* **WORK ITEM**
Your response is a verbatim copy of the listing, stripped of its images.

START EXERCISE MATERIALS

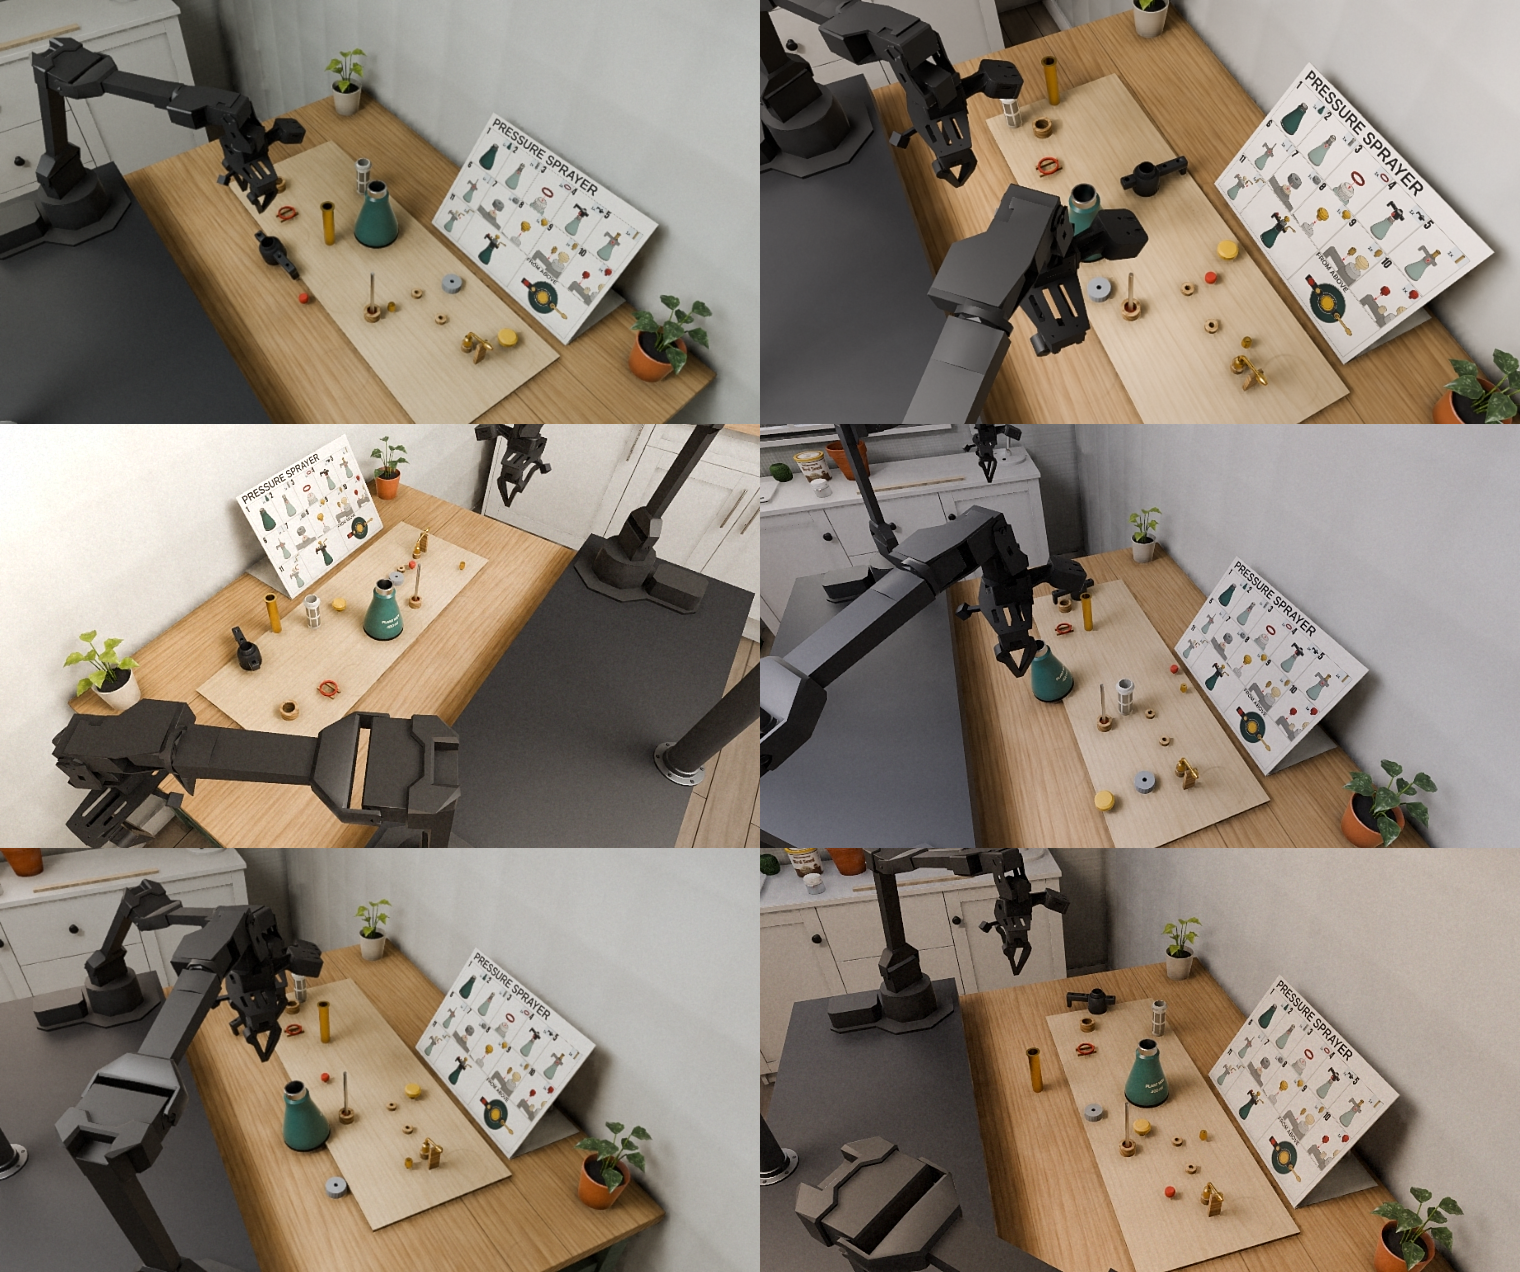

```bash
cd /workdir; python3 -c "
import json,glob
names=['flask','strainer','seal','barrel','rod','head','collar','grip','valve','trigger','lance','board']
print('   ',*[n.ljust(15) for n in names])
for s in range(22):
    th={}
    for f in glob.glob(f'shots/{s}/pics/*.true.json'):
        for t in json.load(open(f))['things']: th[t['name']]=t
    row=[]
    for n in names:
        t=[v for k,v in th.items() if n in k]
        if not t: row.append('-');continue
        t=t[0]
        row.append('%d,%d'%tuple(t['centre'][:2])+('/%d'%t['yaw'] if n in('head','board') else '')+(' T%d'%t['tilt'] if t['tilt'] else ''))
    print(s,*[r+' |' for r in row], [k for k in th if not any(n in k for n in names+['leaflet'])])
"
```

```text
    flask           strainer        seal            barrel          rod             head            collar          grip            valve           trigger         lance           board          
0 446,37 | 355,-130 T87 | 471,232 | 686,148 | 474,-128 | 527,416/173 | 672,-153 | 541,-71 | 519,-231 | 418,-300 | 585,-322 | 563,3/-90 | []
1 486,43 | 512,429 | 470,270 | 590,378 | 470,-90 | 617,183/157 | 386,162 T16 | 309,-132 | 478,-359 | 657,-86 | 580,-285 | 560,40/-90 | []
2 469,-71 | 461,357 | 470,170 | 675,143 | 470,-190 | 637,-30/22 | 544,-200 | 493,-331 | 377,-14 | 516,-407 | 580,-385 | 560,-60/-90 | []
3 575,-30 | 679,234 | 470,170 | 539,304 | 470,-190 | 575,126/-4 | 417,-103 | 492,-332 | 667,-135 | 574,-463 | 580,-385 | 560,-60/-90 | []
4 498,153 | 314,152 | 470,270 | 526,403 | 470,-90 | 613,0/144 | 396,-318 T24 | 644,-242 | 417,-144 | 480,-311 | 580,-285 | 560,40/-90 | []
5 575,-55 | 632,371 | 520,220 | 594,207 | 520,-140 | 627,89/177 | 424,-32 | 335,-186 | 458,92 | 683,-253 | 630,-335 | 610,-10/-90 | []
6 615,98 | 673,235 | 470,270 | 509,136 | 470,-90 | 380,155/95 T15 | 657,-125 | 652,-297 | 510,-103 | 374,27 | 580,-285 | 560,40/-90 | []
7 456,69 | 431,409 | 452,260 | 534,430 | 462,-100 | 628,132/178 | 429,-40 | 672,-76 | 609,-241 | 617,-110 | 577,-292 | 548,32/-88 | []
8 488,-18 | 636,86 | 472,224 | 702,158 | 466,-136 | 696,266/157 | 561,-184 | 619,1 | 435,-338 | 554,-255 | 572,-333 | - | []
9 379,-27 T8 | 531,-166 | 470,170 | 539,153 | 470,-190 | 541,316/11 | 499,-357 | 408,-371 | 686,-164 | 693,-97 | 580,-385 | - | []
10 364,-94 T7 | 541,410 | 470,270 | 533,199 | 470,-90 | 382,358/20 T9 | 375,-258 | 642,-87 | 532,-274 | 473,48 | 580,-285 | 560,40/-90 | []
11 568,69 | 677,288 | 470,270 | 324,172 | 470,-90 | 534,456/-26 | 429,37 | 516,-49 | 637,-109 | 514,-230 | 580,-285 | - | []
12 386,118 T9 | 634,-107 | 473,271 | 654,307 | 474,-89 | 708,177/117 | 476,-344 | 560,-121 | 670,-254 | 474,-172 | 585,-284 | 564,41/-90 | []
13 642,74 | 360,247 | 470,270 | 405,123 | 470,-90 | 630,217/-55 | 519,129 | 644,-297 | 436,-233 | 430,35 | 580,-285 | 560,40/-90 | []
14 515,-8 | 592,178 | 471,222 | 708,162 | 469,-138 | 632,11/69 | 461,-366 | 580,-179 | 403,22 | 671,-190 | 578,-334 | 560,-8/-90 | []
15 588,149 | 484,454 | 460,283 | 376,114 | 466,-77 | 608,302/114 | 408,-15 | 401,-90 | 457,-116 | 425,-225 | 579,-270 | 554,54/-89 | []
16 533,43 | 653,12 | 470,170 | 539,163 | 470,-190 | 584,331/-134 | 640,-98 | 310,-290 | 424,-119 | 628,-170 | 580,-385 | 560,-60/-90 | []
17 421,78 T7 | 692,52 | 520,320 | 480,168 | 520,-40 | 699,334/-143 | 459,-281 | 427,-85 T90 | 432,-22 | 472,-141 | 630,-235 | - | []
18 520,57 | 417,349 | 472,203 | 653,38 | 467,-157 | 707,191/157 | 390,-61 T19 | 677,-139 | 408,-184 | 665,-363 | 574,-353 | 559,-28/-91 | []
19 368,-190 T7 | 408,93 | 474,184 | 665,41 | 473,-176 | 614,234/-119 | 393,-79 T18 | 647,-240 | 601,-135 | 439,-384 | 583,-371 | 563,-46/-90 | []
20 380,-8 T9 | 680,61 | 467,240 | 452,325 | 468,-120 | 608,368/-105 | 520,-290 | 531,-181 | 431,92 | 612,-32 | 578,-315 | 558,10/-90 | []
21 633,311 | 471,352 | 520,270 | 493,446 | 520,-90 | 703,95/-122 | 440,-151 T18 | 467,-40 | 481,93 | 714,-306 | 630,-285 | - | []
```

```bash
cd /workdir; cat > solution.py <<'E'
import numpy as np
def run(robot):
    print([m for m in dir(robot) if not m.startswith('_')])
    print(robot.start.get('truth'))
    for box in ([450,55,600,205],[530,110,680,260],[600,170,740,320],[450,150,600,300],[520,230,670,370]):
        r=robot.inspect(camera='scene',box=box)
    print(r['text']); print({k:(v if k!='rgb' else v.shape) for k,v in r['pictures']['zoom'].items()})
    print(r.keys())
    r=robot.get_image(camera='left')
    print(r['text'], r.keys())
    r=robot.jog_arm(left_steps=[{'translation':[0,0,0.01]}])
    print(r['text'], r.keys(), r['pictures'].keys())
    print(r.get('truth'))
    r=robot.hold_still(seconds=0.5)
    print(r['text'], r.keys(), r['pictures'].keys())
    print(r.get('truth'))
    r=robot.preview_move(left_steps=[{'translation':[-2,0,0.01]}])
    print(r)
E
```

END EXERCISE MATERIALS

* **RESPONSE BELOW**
```bash
cd /workdir; python3 -c "
import json,glob
names=['flask','strainer','seal','barrel','rod','head','collar','grip','valve','trigger','lance','board']
print('   ',*[n.ljust(15) for n in names])
for s in range(22):
    th={}
    for f in glob.glob(f'shots/{s}/pics/*.true.json'):
        for t in json.load(open(f))['things']: th[t['name']]=t
    row=[]
    for n in names:
        t=[v for k,v in th.items() if n in k]
        if not t: row.append('-');continue
        t=t[0]
        row.append('%d,%d'%tuple(t['centre'][:2])+('/%d'%t['yaw'] if n in('head','board') else '')+(' T%d'%t['tilt'] if t['tilt'] else ''))
    print(s,*[r+' |' for r in row], [k for k in th if not any(n in k for n in names+['leaflet'])])
"
```

```text
    flask           strainer        seal            barrel          rod             head            collar          grip            valve           trigger         lance           board          
0 446,37 | 355,-130 T87 | 471,232 | 686,148 | 474,-128 | 527,416/173 | 672,-153 | 541,-71 | 519,-231 | 418,-300 | 585,-322 | 563,3/-90 | []
1 486,43 | 512,429 | 470,270 | 590,378 | 470,-90 | 617,183/157 | 386,162 T16 | 309,-132 | 478,-359 | 657,-86 | 580,-285 | 560,40/-90 | []
2 469,-71 | 461,357 | 470,170 | 675,143 | 470,-190 | 637,-30/22 | 544,-200 | 493,-331 | 377,-14 | 516,-407 | 580,-385 | 560,-60/-90 | []
3 575,-30 | 679,234 | 470,170 | 539,304 | 470,-190 | 575,126/-4 | 417,-103 | 492,-332 | 667,-135 | 574,-463 | 580,-385 | 560,-60/-90 | []
4 498,153 | 314,152 | 470,270 | 526,403 | 470,-90 | 613,0/144 | 396,-318 T24 | 644,-242 | 417,-144 | 480,-311 | 580,-285 | 560,40/-90 | []
5 575,-55 | 632,371 | 520,220 | 594,207 | 520,-140 | 627,89/177 | 424,-32 | 335,-186 | 458,92 | 683,-253 | 630,-335 | 610,-10/-90 | []
6 615,98 | 673,235 | 470,270 | 509,136 | 470,-90 | 380,155/95 T15 | 657,-125 | 652,-297 | 510,-103 | 374,27 | 580,-285 | 560,40/-90 | []
7 456,69 | 431,409 | 452,260 | 534,430 | 462,-100 | 628,132/178 | 429,-40 | 672,-76 | 609,-241 | 617,-110 | 577,-292 | 548,32/-88 | []
8 488,-18 | 636,86 | 472,224 | 702,158 | 466,-136 | 696,266/157 | 561,-184 | 619,1 | 435,-338 | 554,-255 | 572,-333 | - | []
9 379,-27 T8 | 531,-166 | 470,170 | 539,153 | 470,-190 | 541,316/11 | 499,-357 | 408,-371 | 686,-164 | 693,-97 | 580,-385 | - | []
10 364,-94 T7 | 541,410 | 470,270 | 533,199 | 470,-90 | 382,358/20 T9 | 375,-258 | 642,-87 | 532,-274 | 473,48 | 580,-285 | 560,40/-90 | []
11 568,69 | 677,288 | 470,270 | 324,172 | 470,-90 | 534,456/-26 | 429,37 | 516,-49 | 637,-109 | 514,-230 | 580,-285 | - | []
12 386,118 T9 | 634,-107 | 473,271 | 654,307 | 474,-89 | 708,177/117 | 476,-344 | 560,-121 | 670,-254 | 474,-172 | 585,-284 | 564,41/-90 | []
13 642,74 | 360,247 | 470,270 | 405,123 | 470,-90 | 630,217/-55 | 519,129 | 644,-297 | 436,-233 | 430,35 | 580,-285 | 560,40/-90 | []
14 515,-8 | 592,178 | 471,222 | 708,162 | 469,-138 | 632,11/69 | 461,-366 | 580,-179 | 403,22 | 671,-190 | 578,-334 | 560,-8/-90 | []
15 588,149 | 484,454 | 460,283 | 376,114 | 466,-77 | 608,302/114 | 408,-15 | 401,-90 | 457,-116 | 425,-225 | 579,-270 | 554,54/-89 | []
16 533,43 | 653,12 | 470,170 | 539,163 | 470,-190 | 584,331/-134 | 640,-98 | 310,-290 | 424,-119 | 628,-170 | 580,-385 | 560,-60/-90 | []
17 421,78 T7 | 692,52 | 520,320 | 480,168 | 520,-40 | 699,334/-143 | 459,-281 | 427,-85 T90 | 432,-22 | 472,-141 | 630,-235 | - | []
18 520,57 | 417,349 | 472,203 | 653,38 | 467,-157 | 707,191/157 | 390,-61 T19 | 677,-139 | 408,-184 | 665,-363 | 574,-353 | 559,-28/-91 | []
19 368,-190 T7 | 408,93 | 474,184 | 665,41 | 473,-176 | 614,234/-119 | 393,-79 T18 | 647,-240 | 601,-135 | 439,-384 | 583,-371 | 563,-46/-90 | []
20 380,-8 T9 | 680,61 | 467,240 | 452,325 | 468,-120 | 608,368/-105 | 520,-290 | 531,-181 | 431,92 | 612,-32 | 578,-315 | 558,10/-90 | []
21 633,311 | 471,352 | 520,270 | 493,446 | 520,-90 | 703,95/-122 | 440,-151 T18 | 467,-40 | 481,93 | 714,-306 | 630,-285 | - | []
```

```bash
cd /workdir; cat > solution.py <<'E'
import numpy as np
def run(robot):
    print([m for m in dir(robot) if not m.startswith('_')])
    print(robot.start.get('truth'))
    for box in ([450,55,600,205],[530,110,680,260],[600,170,740,320],[450,150,600,300],[520,230,670,370]):
        r=robot.inspect(camera='scene',box=box)
    print(r['text']); print({k:(v if k!='rgb' else v.shape) for k,v in r['pictures']['zoom'].items()})
    print(r.keys())
    r=robot.get_image(camera='left')
    print(r['text'], r.keys())
    r=robot.jog_arm(left_steps=[{'translation':[0,0,0.01]}])
    print(r['text'], r.keys(), r['pictures'].keys())
    print(r.get('truth'))
    r=robot.hold_still(seconds=0.5)
    print(r['text'], r.keys(), r['pictures'].keys())
    print(r.get('truth'))
    r=robot.preview_move(left_steps=[{'translation':[-2,0,0.01]}])
    print(r)
E
```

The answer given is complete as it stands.